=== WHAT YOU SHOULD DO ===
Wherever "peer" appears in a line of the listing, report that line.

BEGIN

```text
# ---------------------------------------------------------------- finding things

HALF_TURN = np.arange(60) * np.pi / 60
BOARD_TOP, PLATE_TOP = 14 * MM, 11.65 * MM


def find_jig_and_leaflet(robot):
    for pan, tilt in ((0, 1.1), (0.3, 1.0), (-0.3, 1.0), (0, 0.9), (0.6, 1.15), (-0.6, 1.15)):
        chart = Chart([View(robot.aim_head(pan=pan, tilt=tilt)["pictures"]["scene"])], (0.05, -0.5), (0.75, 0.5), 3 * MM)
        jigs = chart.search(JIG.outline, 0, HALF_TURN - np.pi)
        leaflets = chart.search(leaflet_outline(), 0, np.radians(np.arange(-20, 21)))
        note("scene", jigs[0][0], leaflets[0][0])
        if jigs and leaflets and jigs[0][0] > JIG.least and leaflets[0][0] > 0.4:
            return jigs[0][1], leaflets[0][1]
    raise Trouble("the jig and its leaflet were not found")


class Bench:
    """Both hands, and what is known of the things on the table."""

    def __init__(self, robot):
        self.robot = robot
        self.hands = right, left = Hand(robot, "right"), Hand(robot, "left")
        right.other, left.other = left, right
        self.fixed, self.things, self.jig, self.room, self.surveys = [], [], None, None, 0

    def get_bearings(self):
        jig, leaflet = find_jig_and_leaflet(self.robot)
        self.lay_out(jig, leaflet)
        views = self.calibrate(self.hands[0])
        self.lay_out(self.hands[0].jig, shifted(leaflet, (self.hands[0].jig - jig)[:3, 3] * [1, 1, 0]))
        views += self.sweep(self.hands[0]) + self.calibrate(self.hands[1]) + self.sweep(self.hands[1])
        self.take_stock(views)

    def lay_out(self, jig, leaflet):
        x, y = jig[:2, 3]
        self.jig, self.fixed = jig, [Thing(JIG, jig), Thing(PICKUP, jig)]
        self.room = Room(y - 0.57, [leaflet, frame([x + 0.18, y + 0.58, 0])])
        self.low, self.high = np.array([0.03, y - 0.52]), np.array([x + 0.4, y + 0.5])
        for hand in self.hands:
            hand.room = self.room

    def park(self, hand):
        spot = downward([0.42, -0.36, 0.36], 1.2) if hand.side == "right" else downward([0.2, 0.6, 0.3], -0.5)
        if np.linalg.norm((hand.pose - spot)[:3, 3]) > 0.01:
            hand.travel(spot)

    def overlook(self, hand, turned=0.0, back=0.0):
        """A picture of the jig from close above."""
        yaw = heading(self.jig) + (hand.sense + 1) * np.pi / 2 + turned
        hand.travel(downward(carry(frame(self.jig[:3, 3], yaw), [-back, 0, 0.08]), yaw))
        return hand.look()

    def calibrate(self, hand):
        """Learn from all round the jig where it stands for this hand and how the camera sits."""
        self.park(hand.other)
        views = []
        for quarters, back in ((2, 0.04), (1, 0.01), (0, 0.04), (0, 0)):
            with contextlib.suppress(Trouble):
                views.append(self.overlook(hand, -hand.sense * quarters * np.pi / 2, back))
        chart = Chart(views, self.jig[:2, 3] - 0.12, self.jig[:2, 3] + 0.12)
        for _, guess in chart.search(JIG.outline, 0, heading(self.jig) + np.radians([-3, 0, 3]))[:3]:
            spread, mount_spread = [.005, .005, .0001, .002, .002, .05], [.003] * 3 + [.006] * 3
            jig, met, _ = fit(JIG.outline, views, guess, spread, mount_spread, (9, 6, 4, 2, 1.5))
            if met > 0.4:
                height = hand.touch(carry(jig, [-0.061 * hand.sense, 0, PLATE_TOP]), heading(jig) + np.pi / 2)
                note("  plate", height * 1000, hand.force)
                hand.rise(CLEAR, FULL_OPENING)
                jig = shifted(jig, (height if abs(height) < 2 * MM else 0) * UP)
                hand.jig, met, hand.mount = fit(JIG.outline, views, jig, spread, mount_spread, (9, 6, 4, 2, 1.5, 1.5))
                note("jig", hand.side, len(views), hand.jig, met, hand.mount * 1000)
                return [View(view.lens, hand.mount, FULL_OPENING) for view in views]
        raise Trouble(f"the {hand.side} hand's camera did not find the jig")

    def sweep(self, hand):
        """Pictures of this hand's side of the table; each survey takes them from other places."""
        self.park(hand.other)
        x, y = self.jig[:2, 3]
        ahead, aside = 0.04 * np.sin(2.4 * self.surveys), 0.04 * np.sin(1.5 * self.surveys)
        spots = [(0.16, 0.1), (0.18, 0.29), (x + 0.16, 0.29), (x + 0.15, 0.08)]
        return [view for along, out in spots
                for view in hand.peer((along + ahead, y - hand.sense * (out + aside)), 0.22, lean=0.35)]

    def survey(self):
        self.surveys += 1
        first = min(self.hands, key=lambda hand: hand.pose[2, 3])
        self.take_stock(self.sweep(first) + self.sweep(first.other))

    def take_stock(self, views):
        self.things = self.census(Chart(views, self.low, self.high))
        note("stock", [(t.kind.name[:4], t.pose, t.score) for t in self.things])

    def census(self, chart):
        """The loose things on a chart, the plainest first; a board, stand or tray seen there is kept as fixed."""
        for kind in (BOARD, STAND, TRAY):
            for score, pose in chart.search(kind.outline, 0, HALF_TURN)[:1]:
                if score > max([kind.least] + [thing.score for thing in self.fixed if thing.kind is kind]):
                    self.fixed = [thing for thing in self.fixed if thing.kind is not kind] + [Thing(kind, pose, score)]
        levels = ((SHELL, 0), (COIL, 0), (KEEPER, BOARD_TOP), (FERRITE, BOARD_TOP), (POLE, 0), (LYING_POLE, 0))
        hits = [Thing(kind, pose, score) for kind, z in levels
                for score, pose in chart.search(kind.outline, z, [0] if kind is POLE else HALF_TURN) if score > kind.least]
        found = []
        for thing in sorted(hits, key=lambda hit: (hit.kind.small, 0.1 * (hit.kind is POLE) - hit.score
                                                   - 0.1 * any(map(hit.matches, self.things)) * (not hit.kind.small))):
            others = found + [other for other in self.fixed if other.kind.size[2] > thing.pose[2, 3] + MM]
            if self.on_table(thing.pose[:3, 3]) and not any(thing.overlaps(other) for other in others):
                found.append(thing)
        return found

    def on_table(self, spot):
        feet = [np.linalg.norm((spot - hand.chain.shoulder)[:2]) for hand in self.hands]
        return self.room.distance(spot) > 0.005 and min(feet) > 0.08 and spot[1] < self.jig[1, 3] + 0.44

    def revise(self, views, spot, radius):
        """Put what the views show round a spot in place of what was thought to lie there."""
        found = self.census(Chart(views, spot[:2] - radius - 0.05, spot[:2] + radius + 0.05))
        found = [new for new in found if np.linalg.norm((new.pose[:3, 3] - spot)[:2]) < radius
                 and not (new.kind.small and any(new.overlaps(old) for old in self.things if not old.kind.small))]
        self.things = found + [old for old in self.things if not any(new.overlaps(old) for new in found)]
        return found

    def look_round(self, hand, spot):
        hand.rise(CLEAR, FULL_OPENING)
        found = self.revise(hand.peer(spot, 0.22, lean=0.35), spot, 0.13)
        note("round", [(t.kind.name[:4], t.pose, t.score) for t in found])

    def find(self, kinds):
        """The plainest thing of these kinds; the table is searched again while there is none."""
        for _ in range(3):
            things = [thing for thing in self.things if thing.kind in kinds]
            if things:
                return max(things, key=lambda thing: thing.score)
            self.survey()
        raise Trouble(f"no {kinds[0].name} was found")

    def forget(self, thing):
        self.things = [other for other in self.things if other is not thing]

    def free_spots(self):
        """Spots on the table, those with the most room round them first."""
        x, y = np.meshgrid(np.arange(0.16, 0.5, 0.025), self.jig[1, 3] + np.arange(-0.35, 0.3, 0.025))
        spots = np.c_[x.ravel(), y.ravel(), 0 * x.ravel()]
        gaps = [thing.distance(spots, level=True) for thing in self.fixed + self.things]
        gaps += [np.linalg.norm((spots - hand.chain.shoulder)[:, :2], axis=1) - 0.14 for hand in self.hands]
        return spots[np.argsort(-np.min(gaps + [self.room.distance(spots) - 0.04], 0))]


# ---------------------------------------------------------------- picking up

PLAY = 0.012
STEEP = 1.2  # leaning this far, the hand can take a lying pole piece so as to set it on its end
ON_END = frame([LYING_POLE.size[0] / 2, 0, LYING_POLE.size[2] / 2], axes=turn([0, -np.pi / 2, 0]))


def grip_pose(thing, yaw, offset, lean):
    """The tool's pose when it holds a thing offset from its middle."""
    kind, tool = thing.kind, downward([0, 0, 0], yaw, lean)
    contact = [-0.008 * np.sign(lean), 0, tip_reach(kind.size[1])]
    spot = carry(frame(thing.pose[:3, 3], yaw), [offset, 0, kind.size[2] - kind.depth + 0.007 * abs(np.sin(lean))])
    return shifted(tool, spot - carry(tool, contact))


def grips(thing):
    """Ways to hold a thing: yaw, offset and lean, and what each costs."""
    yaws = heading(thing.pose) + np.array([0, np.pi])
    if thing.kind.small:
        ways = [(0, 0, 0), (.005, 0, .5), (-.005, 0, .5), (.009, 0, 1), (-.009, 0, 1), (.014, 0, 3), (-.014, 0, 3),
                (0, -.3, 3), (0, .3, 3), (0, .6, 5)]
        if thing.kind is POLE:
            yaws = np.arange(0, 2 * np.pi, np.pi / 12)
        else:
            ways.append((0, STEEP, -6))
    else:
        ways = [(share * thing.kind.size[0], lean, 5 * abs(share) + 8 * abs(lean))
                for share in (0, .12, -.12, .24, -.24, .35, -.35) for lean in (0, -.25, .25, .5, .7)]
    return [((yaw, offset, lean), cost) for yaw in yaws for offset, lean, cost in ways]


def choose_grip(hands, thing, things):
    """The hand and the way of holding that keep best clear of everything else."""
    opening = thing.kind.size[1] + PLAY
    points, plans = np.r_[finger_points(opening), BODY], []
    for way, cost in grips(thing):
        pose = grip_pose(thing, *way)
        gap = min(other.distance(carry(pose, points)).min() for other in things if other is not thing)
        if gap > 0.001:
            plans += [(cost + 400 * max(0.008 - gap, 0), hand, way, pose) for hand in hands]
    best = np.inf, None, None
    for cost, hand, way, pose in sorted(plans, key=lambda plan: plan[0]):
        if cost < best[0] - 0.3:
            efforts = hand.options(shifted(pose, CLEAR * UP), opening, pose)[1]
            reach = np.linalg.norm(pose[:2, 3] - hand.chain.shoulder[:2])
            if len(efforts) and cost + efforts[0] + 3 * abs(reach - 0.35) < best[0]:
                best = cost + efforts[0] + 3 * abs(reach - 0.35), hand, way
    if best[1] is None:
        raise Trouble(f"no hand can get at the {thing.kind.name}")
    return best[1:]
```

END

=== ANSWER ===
                for view in hand.peer((along + ahead, y - hand.sense * (out + aside)), 0.22, lean=0.35)]
        found = self.revise(hand.peer(spot, 0.22, lean=0.35), spot, 0.13)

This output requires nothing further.